Pour l’instant, je resterai à cet endroit jusqu’au 6 septembre. Je découvre Delhi, mais je prends aussi ce temps pour me rafraîchir et relaxer. Ces petits moments de paix me font un grand bien. Ensuite, je quitterai vers le Nord avec deux filles de l’Inde et une fille de la Nouvelle-Zélande (encore une fois, merci à CouchSurfing!) Nous explorerons six villes en tout et nous aurons probablement terminé d’ici le 18. Je suppose que ça sera une fois de plus une belle grande aventure. Jusqu’ici, la vie s’est toujours assurée de me guider vers les expériences que je devais vivre. Je suis persuadée qu’elle continuera d’en faire autant pour le reste de mon périple. Comme l’a écrit mon cher John Lennon dans sa chanson “Beautiful Boy”: Life is what happens to you while you are busy making other plans (que je pourrais traduire ainsi: La vie, c’est ce qui nous arrive pendant qu’on est occupé à faire d’autre plans.) Alors pourquoi planifier tout trop à l’avance, n’est-ce pas?

Part 2 of my adventure

So many mixed feelings are invading me these days. My training with Bala Vikasa is now over. As happy as I am I had the chance to experience this adventure and as much as I learned a lot of things that are going to be helpful in my future career, I also feel a lot of sadness. I feel sad because I had to say goodbye to the ones I met, the ones I love. When I am going to see them again? That's the question I’ve been asking myself over and over again. 

After all, we were together everyday for four weeks, having the same routine, sharing the same moments. 18 of us together, coming from different countries with different cultures but with very similar goals, which is to become changemakers. Some of us were students, some were professionals. Some were in their 20s, some were in their 40s. Our differences didn't matter though. We were one big family.

I left on September 30th, heading to Delhi. The flight was short, but the journey felt long. I planned this trip at the very last minute (I booked the flight 3 days before departure) but I had a really good feeling about it. And I was right! There, I was welcomed by my two amazing hosts that I contacted through CouchSurfing. For those who don’t know about CouchSurfing, it’s a platform where you can meet other travellers but also locals offering their couch for a couple of days. It's the ideal solution when you want to live the culture of a country with a low budget. 

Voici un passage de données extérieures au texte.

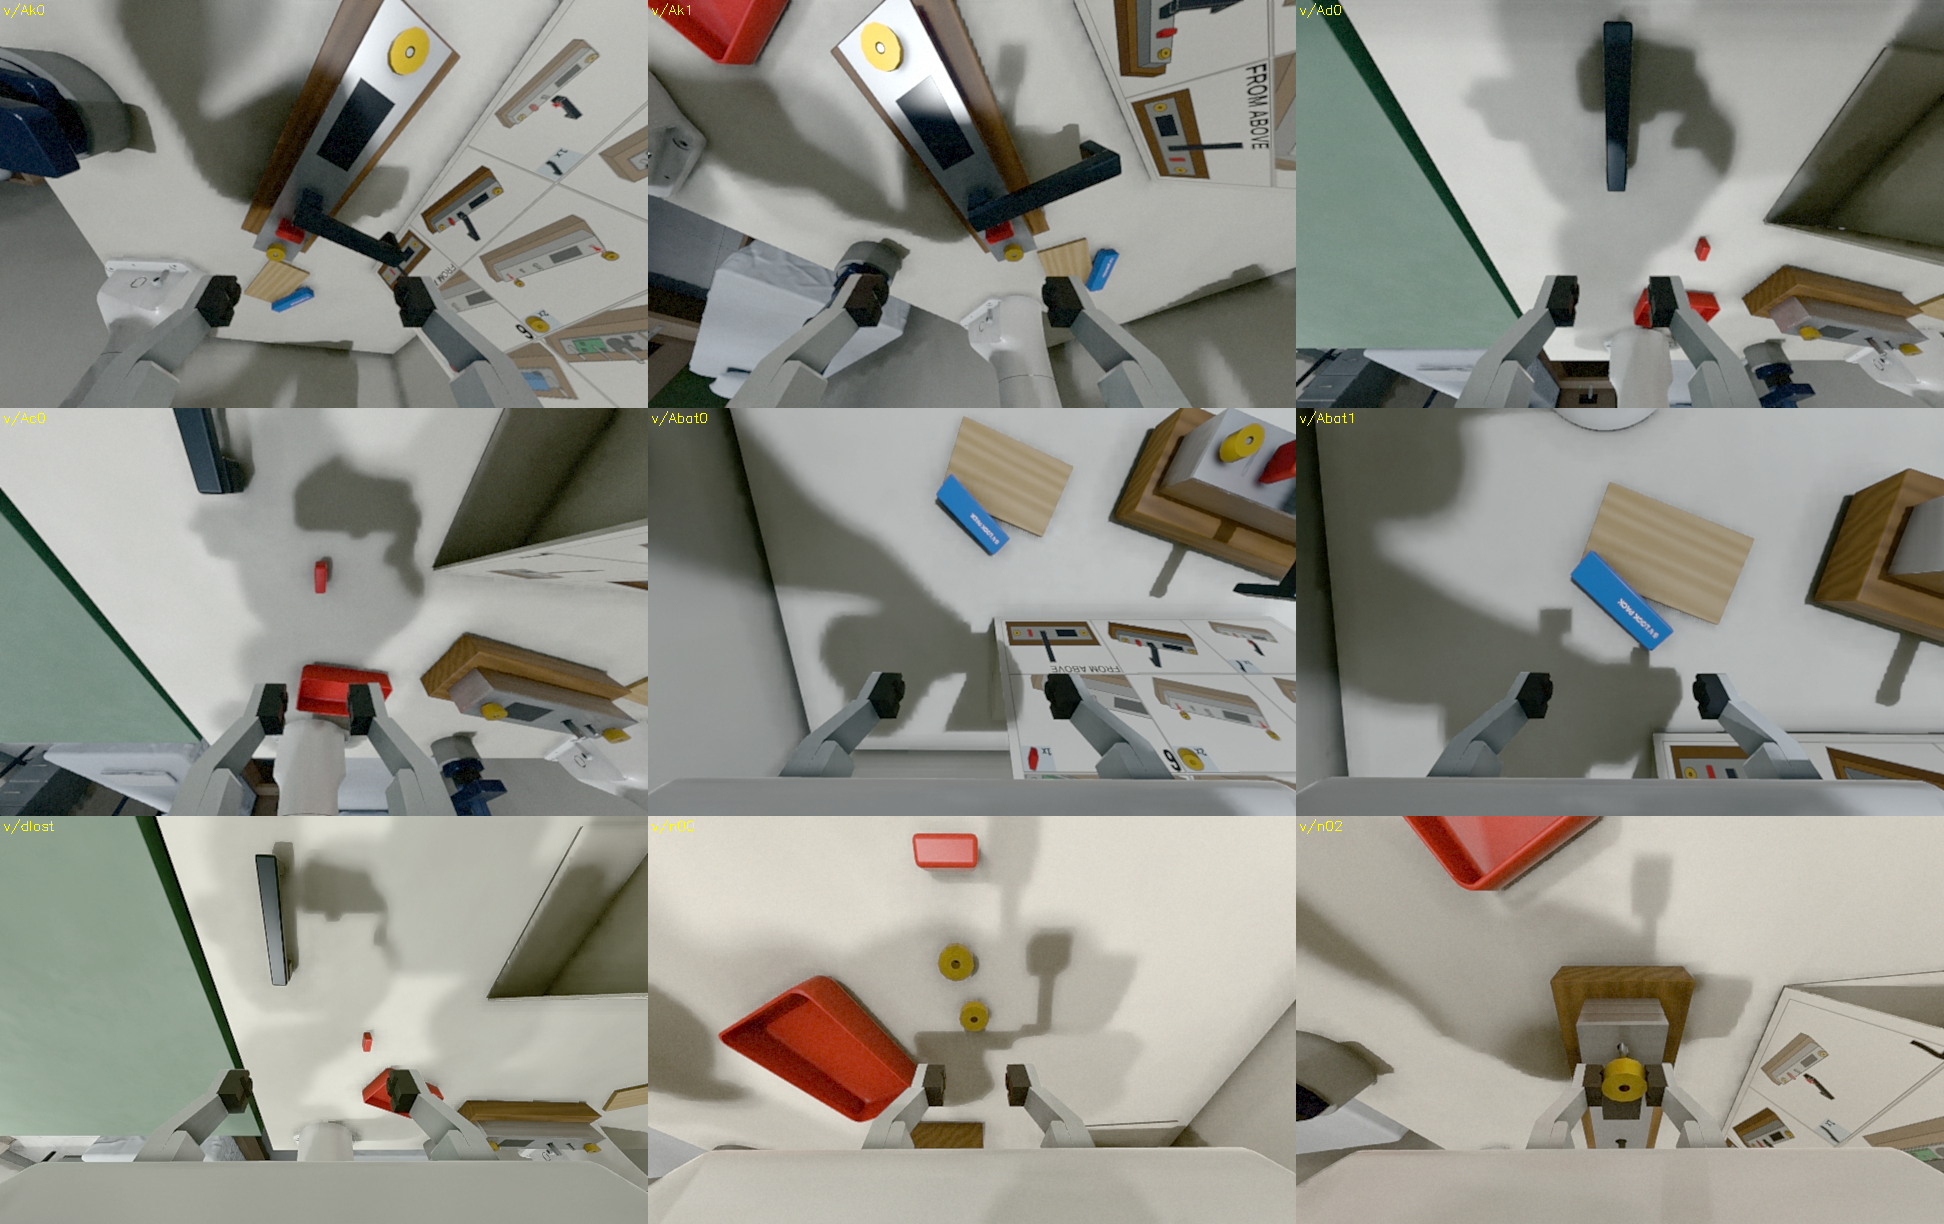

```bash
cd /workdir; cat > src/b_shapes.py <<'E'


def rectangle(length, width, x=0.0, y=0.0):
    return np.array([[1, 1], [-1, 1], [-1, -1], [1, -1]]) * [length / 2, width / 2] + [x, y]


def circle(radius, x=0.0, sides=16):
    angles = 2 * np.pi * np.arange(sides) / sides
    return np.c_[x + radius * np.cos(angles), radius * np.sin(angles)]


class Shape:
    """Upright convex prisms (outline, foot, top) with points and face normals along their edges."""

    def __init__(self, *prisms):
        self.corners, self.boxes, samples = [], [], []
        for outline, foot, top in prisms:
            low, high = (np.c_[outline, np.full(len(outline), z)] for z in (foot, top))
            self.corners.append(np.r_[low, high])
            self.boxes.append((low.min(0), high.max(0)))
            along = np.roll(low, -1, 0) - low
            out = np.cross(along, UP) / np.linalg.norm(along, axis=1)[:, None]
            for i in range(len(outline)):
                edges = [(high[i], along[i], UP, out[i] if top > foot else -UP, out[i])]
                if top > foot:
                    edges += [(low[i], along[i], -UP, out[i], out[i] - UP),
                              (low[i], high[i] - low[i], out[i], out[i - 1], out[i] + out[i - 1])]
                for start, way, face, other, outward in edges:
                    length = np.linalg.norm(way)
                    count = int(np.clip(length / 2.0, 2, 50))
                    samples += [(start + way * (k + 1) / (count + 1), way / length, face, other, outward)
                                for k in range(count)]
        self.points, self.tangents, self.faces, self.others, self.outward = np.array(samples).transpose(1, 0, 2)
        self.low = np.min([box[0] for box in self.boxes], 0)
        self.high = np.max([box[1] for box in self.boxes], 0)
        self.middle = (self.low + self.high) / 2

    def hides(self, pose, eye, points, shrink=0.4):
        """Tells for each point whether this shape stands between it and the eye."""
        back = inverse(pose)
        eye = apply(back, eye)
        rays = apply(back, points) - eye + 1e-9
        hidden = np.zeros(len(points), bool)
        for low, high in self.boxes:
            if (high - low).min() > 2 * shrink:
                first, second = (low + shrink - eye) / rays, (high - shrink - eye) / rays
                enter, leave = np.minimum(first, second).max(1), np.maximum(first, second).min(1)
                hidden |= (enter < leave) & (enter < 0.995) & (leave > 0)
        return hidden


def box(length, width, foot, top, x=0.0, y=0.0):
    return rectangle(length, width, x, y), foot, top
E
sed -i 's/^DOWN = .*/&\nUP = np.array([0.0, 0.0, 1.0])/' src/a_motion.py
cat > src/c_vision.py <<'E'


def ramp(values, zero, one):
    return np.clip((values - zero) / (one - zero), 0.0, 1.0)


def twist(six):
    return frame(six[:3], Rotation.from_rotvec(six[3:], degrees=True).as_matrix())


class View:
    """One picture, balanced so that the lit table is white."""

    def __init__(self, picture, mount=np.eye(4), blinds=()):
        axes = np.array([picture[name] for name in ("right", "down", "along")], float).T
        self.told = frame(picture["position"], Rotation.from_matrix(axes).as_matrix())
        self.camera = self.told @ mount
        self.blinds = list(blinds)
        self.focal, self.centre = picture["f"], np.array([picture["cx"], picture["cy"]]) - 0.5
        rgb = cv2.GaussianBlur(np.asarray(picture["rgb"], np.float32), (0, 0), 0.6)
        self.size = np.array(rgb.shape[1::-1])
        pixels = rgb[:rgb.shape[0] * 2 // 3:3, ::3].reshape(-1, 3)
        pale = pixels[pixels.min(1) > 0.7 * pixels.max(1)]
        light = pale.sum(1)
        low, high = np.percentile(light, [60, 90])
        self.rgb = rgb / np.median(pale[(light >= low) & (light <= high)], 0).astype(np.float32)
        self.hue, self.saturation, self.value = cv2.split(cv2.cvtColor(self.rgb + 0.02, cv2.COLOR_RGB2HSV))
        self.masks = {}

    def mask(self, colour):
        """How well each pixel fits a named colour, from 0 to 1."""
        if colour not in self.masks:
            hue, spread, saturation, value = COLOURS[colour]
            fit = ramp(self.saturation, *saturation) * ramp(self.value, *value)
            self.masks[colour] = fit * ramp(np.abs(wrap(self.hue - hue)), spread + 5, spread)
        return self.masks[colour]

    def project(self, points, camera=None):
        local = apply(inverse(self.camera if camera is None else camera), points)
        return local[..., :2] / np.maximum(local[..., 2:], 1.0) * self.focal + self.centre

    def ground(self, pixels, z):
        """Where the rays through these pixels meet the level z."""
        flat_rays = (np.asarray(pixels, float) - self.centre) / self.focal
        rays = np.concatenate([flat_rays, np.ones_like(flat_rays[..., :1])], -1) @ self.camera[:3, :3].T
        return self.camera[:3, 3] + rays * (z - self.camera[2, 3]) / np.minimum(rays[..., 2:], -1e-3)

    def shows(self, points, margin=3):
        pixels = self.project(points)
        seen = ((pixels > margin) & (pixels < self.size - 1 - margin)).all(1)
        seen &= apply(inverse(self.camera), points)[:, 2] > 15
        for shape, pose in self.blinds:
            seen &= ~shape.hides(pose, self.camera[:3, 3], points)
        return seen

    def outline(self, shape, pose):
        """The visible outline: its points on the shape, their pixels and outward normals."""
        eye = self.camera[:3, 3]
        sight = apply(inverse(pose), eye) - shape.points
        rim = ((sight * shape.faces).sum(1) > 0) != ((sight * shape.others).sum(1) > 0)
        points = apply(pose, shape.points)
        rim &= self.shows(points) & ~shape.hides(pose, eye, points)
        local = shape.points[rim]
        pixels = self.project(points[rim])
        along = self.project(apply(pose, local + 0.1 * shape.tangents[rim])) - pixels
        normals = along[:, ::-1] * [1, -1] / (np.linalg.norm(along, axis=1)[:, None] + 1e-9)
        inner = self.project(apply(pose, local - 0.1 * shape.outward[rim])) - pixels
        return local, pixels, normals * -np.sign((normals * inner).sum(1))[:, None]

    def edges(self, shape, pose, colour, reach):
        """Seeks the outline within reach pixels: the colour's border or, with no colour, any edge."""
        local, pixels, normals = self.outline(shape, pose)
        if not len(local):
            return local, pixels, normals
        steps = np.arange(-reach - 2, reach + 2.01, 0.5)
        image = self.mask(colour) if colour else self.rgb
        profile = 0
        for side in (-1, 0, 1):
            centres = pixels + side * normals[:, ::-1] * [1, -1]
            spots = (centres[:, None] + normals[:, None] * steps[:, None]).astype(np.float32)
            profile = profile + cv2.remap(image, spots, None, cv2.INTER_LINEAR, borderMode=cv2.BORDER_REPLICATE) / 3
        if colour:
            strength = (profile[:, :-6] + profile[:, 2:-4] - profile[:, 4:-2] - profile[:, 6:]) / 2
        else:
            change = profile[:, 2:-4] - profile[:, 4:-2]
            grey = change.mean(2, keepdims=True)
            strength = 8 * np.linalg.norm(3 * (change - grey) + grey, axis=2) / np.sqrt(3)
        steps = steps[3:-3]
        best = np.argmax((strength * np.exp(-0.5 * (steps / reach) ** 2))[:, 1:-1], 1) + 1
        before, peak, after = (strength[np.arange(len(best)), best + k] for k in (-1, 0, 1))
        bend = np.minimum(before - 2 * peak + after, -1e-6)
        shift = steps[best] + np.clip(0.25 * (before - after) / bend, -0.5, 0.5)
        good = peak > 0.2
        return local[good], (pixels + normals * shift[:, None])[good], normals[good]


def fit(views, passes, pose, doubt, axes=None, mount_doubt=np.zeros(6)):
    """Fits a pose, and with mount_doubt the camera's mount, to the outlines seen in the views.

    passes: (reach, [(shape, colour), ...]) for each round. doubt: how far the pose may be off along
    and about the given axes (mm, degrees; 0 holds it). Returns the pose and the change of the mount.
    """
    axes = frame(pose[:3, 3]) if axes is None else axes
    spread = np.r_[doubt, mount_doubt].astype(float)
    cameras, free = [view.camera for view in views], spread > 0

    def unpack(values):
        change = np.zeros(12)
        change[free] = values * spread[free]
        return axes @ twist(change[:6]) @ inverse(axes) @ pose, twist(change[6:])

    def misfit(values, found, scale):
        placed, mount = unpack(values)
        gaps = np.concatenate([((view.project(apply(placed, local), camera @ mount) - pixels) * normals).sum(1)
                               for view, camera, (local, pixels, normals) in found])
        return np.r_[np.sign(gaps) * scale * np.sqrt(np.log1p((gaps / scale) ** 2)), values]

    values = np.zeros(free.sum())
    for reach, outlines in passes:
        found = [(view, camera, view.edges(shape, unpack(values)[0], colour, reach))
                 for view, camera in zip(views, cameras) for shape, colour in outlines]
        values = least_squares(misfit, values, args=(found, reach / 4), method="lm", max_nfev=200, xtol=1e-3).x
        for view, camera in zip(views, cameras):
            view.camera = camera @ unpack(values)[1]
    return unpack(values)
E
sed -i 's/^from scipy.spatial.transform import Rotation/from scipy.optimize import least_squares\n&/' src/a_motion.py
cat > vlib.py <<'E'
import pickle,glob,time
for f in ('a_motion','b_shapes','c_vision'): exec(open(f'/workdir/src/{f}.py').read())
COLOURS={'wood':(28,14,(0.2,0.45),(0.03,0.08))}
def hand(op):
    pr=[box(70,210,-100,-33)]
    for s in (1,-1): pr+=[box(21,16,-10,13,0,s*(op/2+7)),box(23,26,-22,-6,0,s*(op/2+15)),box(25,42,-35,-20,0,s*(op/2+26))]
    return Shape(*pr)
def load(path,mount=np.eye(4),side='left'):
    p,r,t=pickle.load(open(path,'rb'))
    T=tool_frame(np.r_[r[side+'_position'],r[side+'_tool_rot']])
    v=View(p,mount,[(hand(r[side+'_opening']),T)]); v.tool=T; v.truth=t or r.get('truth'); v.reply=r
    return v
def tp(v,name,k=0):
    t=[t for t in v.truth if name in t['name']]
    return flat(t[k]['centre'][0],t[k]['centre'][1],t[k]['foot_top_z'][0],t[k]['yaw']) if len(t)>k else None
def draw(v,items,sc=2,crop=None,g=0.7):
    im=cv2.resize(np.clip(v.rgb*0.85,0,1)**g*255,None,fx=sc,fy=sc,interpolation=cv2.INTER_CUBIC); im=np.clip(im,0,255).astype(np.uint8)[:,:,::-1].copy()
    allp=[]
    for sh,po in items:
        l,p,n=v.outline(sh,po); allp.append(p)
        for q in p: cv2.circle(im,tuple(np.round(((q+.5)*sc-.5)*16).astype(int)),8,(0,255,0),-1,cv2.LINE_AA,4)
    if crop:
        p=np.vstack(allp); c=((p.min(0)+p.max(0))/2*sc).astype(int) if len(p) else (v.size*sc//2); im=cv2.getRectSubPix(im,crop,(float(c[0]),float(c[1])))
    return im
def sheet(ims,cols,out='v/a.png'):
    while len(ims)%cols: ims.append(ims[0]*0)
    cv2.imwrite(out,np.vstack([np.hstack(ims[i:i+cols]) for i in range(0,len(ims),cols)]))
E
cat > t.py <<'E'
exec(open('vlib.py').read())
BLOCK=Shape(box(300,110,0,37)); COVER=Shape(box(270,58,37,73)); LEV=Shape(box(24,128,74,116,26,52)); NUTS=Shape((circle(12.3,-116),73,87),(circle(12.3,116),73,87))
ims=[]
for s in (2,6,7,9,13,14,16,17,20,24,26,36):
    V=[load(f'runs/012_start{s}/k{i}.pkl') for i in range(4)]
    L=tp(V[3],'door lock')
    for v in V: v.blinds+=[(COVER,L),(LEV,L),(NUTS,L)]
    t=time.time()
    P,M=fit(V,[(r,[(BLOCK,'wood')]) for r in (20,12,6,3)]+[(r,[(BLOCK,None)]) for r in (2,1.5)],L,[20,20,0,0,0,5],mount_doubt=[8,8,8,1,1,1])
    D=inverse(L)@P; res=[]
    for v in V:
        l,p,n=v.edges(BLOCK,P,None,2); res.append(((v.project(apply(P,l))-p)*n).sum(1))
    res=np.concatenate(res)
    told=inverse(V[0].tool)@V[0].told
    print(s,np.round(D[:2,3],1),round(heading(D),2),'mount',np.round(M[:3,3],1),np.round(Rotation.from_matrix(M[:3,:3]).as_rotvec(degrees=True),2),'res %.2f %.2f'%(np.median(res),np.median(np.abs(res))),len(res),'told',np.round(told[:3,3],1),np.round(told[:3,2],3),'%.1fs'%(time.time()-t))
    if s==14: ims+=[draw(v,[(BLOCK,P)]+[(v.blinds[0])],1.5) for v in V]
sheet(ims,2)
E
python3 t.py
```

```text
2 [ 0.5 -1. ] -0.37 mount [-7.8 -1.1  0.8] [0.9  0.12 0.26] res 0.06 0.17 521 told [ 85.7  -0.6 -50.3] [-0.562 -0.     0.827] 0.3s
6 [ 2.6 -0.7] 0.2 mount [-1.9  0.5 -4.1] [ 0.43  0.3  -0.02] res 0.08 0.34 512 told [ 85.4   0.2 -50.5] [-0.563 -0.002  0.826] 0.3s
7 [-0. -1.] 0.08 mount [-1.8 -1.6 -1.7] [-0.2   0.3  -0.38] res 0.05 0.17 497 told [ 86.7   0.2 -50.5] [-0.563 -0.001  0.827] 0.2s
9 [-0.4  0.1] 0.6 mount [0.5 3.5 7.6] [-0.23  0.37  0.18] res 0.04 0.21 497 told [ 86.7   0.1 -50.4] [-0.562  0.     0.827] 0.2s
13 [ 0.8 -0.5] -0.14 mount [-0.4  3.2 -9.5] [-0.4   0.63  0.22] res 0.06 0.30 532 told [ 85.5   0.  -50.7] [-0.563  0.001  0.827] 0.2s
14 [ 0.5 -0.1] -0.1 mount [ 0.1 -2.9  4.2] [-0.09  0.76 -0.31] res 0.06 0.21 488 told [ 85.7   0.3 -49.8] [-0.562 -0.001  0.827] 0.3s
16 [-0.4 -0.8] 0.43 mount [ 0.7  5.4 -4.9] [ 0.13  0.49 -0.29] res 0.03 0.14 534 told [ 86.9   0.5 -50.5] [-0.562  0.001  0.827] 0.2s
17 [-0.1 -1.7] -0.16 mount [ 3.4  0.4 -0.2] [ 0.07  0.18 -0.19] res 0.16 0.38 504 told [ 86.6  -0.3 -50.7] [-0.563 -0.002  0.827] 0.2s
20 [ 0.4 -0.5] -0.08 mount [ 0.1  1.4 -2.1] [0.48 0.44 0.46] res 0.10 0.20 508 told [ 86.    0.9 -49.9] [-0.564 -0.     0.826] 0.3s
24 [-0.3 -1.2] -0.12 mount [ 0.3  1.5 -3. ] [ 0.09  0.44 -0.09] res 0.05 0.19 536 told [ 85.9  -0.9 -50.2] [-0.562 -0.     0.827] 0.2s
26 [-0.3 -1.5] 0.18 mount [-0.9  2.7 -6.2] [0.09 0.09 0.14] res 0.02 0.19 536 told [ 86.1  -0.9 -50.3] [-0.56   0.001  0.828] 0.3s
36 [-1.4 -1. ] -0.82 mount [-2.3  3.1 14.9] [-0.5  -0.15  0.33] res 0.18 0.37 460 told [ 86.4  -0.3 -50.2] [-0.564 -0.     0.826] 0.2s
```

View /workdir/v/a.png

Now I am staying at their place until the 6th. I’m discovering Delhi, but I’m also taking this time to refresh myself and relax. Having some peaceful moments actually feel good. On the 6th, I’ll be heading up north with two girls from India and one girl from New Zealand (once again, thanks to CouchSurfing!) We will be exploring 6 different cities and we should be done by the 18th. I’m guessing it's going to be another big adventure. What will happen after the 18th? Who knows! We will see then. So far, life made sure to guide me to the experiences I needed to live. I’m sure it will do the same for the rest of my trip. As my dear John Lennon wrote in the song “Beautiful Boy”: life is what happens to you while you are busy making other plans. So why making too much plans ahead, right?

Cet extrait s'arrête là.